– Вот именно, – ехидно поддакнула Яблонская. – Профессионал в своем деле. Не нужно было впутывать его в наши дела, актерские.

– Не нужно было, – как-то сразу сдался режиссер. – Признаю – погорячился, а повинную голову, как известно, меч не сечет. Послушайте, Мария Кирилловна, а вам не пора уже переодеваться?

– Не волнуйся, Алик, переодевание – мой конек. Этому каждая настоящая женщина учится смолоду.

Взяв Таранова под руку, Маркиза отправилась за кулисы. По дороге она не преминула остановиться возле всклокоченного Веленко и громко сказала:

– Вадик, дружок, тебе неплохо было бы поработать не только поджигателем, но еще и осветителем.

И, громко рассмеявшись собственной шутке, она чинно поплыла дальше.

* * *

Несмотря на «зажигательное» начало, спектакль прошел «на ура». Актеры блистали, публика стонала от восторга и плакала от смеха. Если у кого и были сомнения, то сегодня вечером они развеялись окончательно – Будкевич поставил отличную пьесу.

После спектакля Алик поблагодарил актеров за прекрасную работу, пропев при этом дифирамбы каждому исполнителю в отдельности. Однако, несмотря на удачную премьеру, Будкевич счел своим долгом напомнить, что головокружению от успехов время еще не пришло, и просил свою труппу не расслабляться – впереди их ждет дальняя дорога и новые выступления. Об инциденте с канделябром Алик предпочел не вспоминать.

В общем, настроение у всех было приподнятое, а маячивший впереди банкет делал его и вовсе праздничным.

Пока актеры переодевались, Веленко притащил Белинде костюм, в котором щеголял по фойе. Он был ужасно подавлен, держался скованно, не без основания полагая, что теперь его замучают всевозможными шуточками и подколами.

– Чего это ты такой замороженный? – грубовато спросила Белинда. – Давай не кисни. Подумаешь – подпалил театр! С кем не бывает.

Вообще-то ей было жалко глупого Вадика, но демонстрировать свои чувства она не собиралась. Белинда была уверена, что стоит один раз пожалеть мужчину, как возникнет эмоциональная привязанность. Привязывать к себе кого попало ей не хотелось, поэтому даже в критических ситуациях она старалась держаться с представителями противоположного пола сдержанно и даже сурово.
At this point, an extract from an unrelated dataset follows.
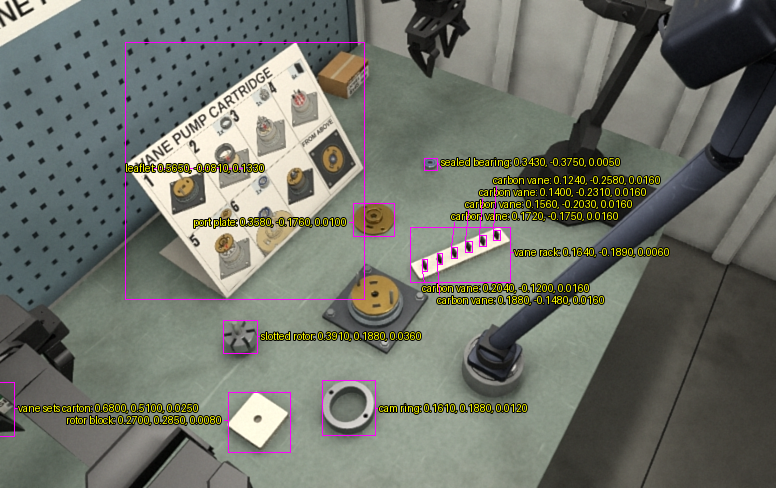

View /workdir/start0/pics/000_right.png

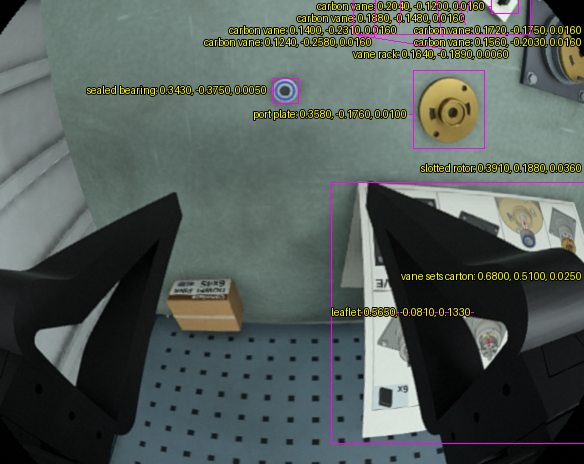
– Я же говорил, что у меня ничего не получится… – пробубнил Веленко, понурив голову. – И чего Будкевич ко мне привязался?..

– Это, несомненно, было режиссерское насилие, – кивнула Белинда, бережно складывая камзол. – Советую тебе сегодня на банкете тяпнуть водки.

– Я тоже сразу решил напиться, – оживился Вадик. – А потом вспомнил, что мне нужно будет еще бабушке позвонить. Бабушка сразу догадается, что я пьяный, расстроится, а расстраиваться ей никак нельзя. Ей уже столько лет, что в день рождения страшно открытки подписывать.

– Да уж, надо быть настоящей свиньей, чтобы расстраивать такую старую бабушку, – пробормотала Белинда.

Чтобы хоть как-то подбодрить своего незадачливого ухажера, она милостиво разрешила:

– На банкете можем сесть вместе. Я стану пить, а ты будешь следить, чтобы я вела себя прилично и не полезла на стол танцевать пасодобль. На меня иногда находит, знаешь ли.

Услышав это предложение, Веленко как-то сразу ожил и даже заулыбался. «Господи, какой младенец, – с жалостью подумала новоиспеченная нянька. – Ему нужна мамочка, которая бы ему нос вытирала, а он туда же – в женихи метит». Там не менее от своей благородной миссии Белинда не отказалась и на банкет явилась под ручку с проштрафившимся осветителем.

Народу на банкете собралось видимо-невидимо: помимо антрепризы, в полном составе принять участие в мероприятии пожелали еще человек тридцать местных. Как шепнул на ухо Будкевичу один из помощников мэра, «вся местная элита, включая криминал». По счастью, последний себя в течение вечера никак не проявил – ни визуально, ни действием, поэтому Алик так и не разобрался, где чиновники, а где не чиновники.